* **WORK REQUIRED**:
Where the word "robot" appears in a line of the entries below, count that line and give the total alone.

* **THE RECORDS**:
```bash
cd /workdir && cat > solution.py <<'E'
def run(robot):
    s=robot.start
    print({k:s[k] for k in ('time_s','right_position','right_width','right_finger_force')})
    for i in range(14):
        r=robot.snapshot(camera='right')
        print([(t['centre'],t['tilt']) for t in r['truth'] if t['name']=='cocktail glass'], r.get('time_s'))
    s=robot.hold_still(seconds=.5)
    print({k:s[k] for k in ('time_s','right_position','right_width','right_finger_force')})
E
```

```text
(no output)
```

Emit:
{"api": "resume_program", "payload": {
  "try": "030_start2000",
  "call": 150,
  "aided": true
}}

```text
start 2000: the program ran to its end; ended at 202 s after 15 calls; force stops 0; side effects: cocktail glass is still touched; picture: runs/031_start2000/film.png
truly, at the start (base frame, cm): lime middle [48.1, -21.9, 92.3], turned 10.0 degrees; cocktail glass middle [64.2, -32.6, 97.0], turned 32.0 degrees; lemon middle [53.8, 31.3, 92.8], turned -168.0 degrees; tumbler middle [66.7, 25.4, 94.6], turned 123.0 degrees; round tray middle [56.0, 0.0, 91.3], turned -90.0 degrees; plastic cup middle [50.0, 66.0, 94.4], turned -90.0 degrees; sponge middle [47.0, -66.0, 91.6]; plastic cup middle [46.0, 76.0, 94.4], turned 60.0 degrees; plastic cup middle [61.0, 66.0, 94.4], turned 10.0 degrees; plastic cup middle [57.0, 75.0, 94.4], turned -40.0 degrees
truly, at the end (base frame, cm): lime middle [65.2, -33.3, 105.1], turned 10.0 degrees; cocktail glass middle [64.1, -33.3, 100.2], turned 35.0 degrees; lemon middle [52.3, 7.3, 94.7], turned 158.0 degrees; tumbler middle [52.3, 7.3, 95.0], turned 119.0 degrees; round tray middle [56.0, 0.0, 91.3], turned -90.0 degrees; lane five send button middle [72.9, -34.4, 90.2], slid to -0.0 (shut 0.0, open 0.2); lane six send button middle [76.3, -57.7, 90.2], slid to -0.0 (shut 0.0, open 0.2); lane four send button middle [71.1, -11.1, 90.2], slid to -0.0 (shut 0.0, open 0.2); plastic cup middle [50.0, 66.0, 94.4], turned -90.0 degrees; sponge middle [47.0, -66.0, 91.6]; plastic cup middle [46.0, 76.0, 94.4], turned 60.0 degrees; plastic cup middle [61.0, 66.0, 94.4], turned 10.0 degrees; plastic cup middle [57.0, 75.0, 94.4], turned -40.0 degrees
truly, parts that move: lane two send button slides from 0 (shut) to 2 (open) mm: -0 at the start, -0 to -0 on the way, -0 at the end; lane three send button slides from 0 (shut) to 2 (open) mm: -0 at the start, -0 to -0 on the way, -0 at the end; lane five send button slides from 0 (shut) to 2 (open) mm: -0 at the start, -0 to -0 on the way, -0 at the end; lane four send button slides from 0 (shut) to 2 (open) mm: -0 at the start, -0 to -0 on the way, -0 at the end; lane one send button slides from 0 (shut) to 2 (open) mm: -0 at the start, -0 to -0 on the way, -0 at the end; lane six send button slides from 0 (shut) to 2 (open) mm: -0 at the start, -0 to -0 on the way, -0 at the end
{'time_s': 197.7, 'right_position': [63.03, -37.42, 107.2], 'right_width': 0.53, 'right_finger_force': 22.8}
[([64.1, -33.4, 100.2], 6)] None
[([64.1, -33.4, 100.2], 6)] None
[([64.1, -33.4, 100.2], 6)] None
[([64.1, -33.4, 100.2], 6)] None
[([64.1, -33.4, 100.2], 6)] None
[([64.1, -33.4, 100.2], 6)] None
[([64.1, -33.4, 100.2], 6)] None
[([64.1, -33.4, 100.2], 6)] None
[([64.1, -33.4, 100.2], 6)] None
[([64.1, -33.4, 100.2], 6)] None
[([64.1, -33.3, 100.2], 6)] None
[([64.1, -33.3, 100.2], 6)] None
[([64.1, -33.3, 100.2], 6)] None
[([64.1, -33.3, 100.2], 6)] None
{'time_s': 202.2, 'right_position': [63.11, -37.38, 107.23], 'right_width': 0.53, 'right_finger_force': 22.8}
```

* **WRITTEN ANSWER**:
4